He finished school and took a job selling insurance for NRMA before being offered a place studying drama at Theatre Nepean (now part of the University of Western Sydney).

To put himself through drama school Wenham had two part-time jobs: working at a sports store on Thursday nights and Saturday mornings, and calling the bingo at Marrickville Town Hall on Friday and Saturday nights.

Bingo nights were a big deal atthe time, attracting hundreds ofpeople each week. So calling the numbers was not to be trifled with. "If I called the wrong number or one that had already been called, woe betide," he says.

While he began his career in the theatre, Wenham's breakthrough role came with his sinister turn in 1998 film The Boys.

"That film actually opened up doors for me internationally with other film work, which I never would have anticipated. Similarly, SeaChange [the hugely popular TV series in which he played heartthrob Dan Della Bosca] did that here when I worked on that for the ABC."

Since then he has maintained an even sweep of film, TV and theatre work, here and overseas, becoming one of Australia's most recognisable and successful actors. Every now and then, he says, the stage still calls him back.

"I miss theatre when I'm not there, so every couple of years there's a creative bone in my body that gets a bit itchy and I have to scratch it."

The downside to it all is the travel, which demands that he be away from his Sydney home and his family: partner Kate Agnew and daughters Eliza Jane, 9, and Millie, 4.

He has also just finished working on his directorial debut – a film version of Tim Winton's short story collection The Turning. Wenham has joined other acting luminaries such as Cate Blanchett and Mia Wasikowska in directing one of the 17 interconnected stories, which will debut at this year's Melbourne International Film Festival.

"I loved it. I loved it," he enthuses, adding that he would like to spend more time behind the camera. "I think for a long time I've been a frustrated director in an actor's body."

As an actor, he explains, you see everything from your character's perspective.

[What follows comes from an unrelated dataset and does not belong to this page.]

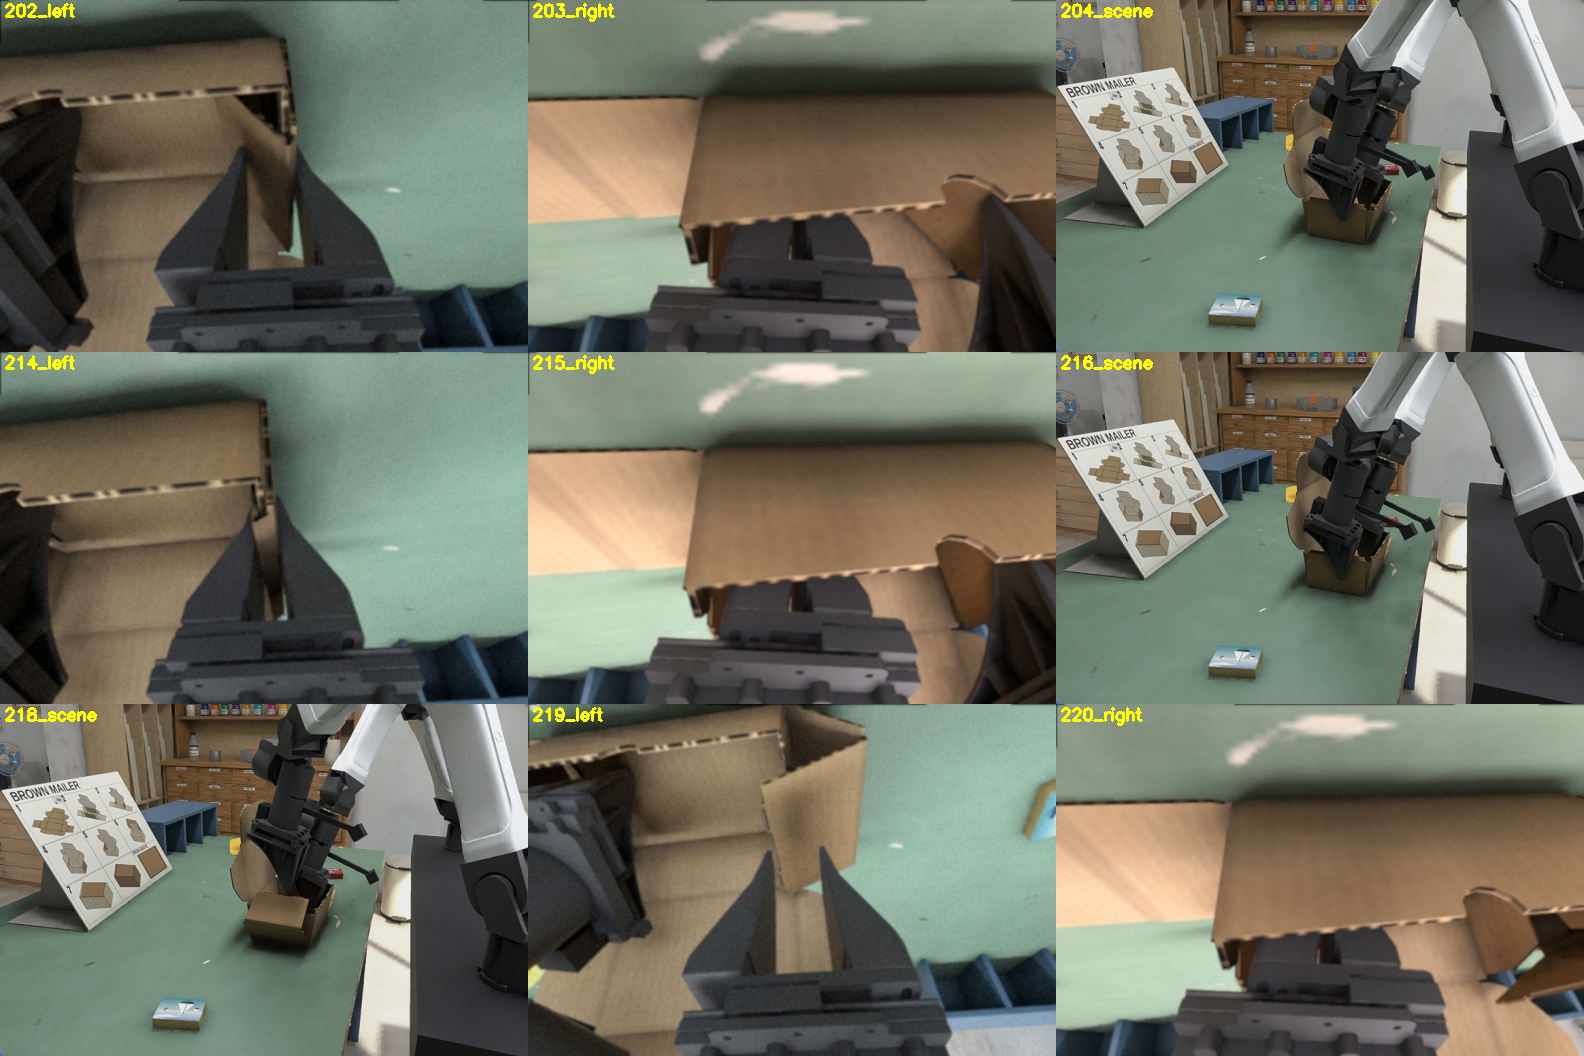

"Some time ago, I sort of moved away from that and I found myself constantly thinking of the whole, not just my own character."

For now, though, his focus is firmly on the stage, and the trials of John Proctor. Theatre is very different from acting in TV or film, he says, in no small part because "what happens on stage is completely reliant on the make-up of the audience that night".

While the audience might be oblivious to that, an actor is acutely aware of it. That is its challenge and its charm: each night, the character goes on a complete journey: "It's an opportunity to go for perfection, if ever you can."

When asked what it is he loves about acting in general, he immediately points out that it affords him the opportunity – travel notwithstanding – to be with his family.

But on a personal level, he's simply happiest when he's scratching that creative itch.

"Just the act of creating and performing basically fuels my fire. It gives me a reason for living, it actually stimulates my mind, it gets me thinking. It makes me feel alive."

From here.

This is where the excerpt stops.